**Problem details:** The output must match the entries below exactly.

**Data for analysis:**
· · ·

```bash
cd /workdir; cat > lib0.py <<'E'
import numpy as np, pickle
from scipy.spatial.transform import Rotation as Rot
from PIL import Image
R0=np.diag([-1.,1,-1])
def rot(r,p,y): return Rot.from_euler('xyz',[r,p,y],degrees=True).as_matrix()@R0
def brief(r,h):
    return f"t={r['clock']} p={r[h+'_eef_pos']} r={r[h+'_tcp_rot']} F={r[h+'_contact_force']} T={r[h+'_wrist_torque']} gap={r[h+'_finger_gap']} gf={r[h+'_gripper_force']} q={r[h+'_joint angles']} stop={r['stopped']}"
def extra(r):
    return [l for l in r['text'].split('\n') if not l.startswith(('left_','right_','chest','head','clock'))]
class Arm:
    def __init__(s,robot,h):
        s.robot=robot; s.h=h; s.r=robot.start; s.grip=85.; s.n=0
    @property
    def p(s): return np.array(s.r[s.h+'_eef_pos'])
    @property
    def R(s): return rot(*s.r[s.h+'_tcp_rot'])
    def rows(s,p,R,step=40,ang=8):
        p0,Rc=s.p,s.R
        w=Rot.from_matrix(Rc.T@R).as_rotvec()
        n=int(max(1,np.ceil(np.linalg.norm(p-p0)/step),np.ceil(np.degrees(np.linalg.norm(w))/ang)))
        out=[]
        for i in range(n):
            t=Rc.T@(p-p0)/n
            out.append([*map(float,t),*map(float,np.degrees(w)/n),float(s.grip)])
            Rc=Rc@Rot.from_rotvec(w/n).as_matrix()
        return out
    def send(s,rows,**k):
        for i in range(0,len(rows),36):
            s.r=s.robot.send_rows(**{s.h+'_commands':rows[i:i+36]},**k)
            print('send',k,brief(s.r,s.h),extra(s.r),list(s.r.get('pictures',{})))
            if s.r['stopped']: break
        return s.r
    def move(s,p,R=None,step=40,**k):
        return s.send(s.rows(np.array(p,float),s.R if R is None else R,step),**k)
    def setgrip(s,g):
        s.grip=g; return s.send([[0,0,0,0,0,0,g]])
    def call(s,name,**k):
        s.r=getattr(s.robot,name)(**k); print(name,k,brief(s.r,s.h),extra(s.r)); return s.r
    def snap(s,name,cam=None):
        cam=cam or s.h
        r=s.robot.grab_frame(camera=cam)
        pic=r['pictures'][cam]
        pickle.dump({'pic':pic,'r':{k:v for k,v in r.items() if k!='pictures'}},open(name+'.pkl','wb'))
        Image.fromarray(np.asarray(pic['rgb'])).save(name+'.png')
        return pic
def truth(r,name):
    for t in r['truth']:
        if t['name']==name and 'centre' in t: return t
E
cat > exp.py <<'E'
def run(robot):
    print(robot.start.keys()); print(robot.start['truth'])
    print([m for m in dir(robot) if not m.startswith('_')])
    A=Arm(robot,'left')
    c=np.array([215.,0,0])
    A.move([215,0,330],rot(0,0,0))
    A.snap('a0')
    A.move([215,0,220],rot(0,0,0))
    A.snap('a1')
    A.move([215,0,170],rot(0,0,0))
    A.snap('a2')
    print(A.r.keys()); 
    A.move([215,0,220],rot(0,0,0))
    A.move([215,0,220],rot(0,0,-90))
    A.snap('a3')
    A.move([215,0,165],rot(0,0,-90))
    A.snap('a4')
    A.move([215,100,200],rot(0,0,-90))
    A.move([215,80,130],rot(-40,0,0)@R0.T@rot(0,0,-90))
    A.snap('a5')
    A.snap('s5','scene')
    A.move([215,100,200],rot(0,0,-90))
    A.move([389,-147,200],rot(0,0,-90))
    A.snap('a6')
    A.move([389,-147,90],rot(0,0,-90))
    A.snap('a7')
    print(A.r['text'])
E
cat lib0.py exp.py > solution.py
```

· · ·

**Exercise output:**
```bash
cd /workdir; cat > lib0.py <<'E'
import numpy as np, pickle
from scipy.spatial.transform import Rotation as Rot
from PIL import Image
R0=np.diag([-1.,1,-1])
def rot(r,p,y): return Rot.from_euler('xyz',[r,p,y],degrees=True).as_matrix()@R0
def brief(r,h):
    return f"t={r['clock']} p={r[h+'_eef_pos']} r={r[h+'_tcp_rot']} F={r[h+'_contact_force']} T={r[h+'_wrist_torque']} gap={r[h+'_finger_gap']} gf={r[h+'_gripper_force']} q={r[h+'_joint angles']} stop={r['stopped']}"
def extra(r):
    return [l for l in r['text'].split('\n') if not l.startswith(('left_','right_','chest','head','clock'))]
class Arm:
    def __init__(s,robot,h):
        s.robot=robot; s.h=h; s.r=robot.start; s.grip=85.; s.n=0
    @property
    def p(s): return np.array(s.r[s.h+'_eef_pos'])
    @property
    def R(s): return rot(*s.r[s.h+'_tcp_rot'])
    def rows(s,p,R,step=40,ang=8):
        p0,Rc=s.p,s.R
        w=Rot.from_matrix(Rc.T@R).as_rotvec()
        n=int(max(1,np.ceil(np.linalg.norm(p-p0)/step),np.ceil(np.degrees(np.linalg.norm(w))/ang)))
        out=[]
        for i in range(n):
            t=Rc.T@(p-p0)/n
            out.append([*map(float,t),*map(float,np.degrees(w)/n),float(s.grip)])
            Rc=Rc@Rot.from_rotvec(w/n).as_matrix()
        return out
    def send(s,rows,**k):
        for i in range(0,len(rows),36):
            s.r=s.robot.send_rows(**{s.h+'_commands':rows[i:i+36]},**k)
            print('send',k,brief(s.r,s.h),extra(s.r),list(s.r.get('pictures',{})))
            if s.r['stopped']: break
        return s.r
    def move(s,p,R=None,step=40,**k):
        return s.send(s.rows(np.array(p,float),s.R if R is None else R,step),**k)
    def setgrip(s,g):
        s.grip=g; return s.send([[0,0,0,0,0,0,g]])
    def call(s,name,**k):
        s.r=getattr(s.robot,name)(**k); print(name,k,brief(s.r,s.h),extra(s.r)); return s.r
    def snap(s,name,cam=None):
        cam=cam or s.h
        r=s.robot.grab_frame(camera=cam)
        pic=r['pictures'][cam]
        pickle.dump({'pic':pic,'r':{k:v for k,v in r.items() if k!='pictures'}},open(name+'.pkl','wb'))
        Image.fromarray(np.asarray(pic['rgb'])).save(name+'.png')
        return pic
def truth(r,name):
    for t in r['truth']:
        if t['name']==name and 'centre' in t: return t
E
cat > exp.py <<'E'
def run(robot):
    print(robot.start.keys()); print(robot.start['truth'])
    print([m for m in dir(robot) if not m.startswith('_')])
    A=Arm(robot,'left')
    c=np.array([215.,0,0])
    A.move([215,0,330],rot(0,0,0))
    A.snap('a0')
    A.move([215,0,220],rot(0,0,0))
    A.snap('a1')
    A.move([215,0,170],rot(0,0,0))
    A.snap('a2')
    print(A.r.keys()); 
    A.move([215,0,220],rot(0,0,0))
    A.move([215,0,220],rot(0,0,-90))
    A.snap('a3')
    A.move([215,0,165],rot(0,0,-90))
    A.snap('a4')
    A.move([215,100,200],rot(0,0,-90))
    A.move([215,80,130],rot(-40,0,0)@R0.T@rot(0,0,-90))
    A.snap('a5')
    A.snap('s5','scene')
    A.move([215,100,200],rot(0,0,-90))
    A.move([389,-147,200],rot(0,0,-90))
    A.snap('a6')
    A.move([389,-147,90],rot(0,0,-90))
    A.snap('a7')
    print(A.r['text'])
E
cat lib0.py exp.py > solution.py
```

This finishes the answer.